What first comes to mind is to have something like

• get_stiffness_matrix
• get_mass_matrix
• get_damping_matrix
• get_force_vector

which would work for linear systems (Mu'' + Ku = f) well, but I suspect this is causing some headaches with non-linear systems, where the equation is more like Mu'' = f(u), where f(u) contains (at least) internal forces f_int(u) and external forces f_ext(u). And depending from problem type, some interface forces like f_contact(u) etc. If we are using automatic differentiation then we don't have to take care of linearizing f(u) to tangent stiffness but of course it should still be possible.

Yet another source of confusion would be Dirichlet boundary conditions (and contact boundary conditions for instance) which contribute to both sides. Technically the lhs is mass matrix like thing without anything or very little to do with mass.

Anyway it should be now very obvious that calling get_lhs and get_rhs is way too straightforward approach to ask for a local element matrices.

[ahojukka5]

After thinking a bit we could start from virtual work or residual vector, and get_lhs and get_rhs are more like low level function calls, which are used internally but can be defined also by user.

[ahojukka5]

Now we have

• get_mass_matrix
• get_stiffness_matrix
• get_force_vector

for a "traditional approach", which is activated using has_mass_matrix, has_stiffness_matrix and has_force_vector set true for equation. Furthermore, we have

• get_residual_vector and has_residual_vector if only residual force vector is known and ForwardDiffhandles automatic differentiation of jacobian. This situation arises when equations are derived using principle of virtual work.

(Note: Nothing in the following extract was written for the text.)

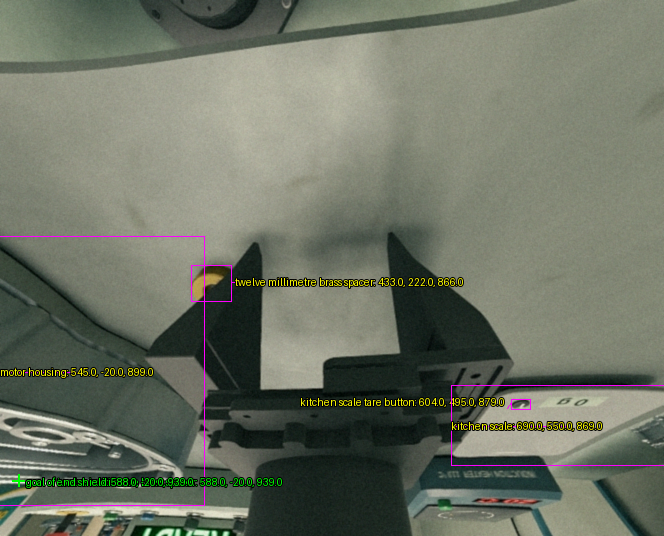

-get_potential_energy and has_potential_energy if only potential energy of system is known and ForwardDiff handles automatic differentiation of hessian + gradient of equation. This situation arises when equations are derived using principle of minimum potential energy.

Finally, we have calculate_local_assembly! which can be overridden by user defined function if nothing above doesn't fit for needs. This for example allows to access problem (=larger set of equations) if element needs to interact with other elements, which is the case in interface problems (fluid-structure-interaction, contact mechanics, ...)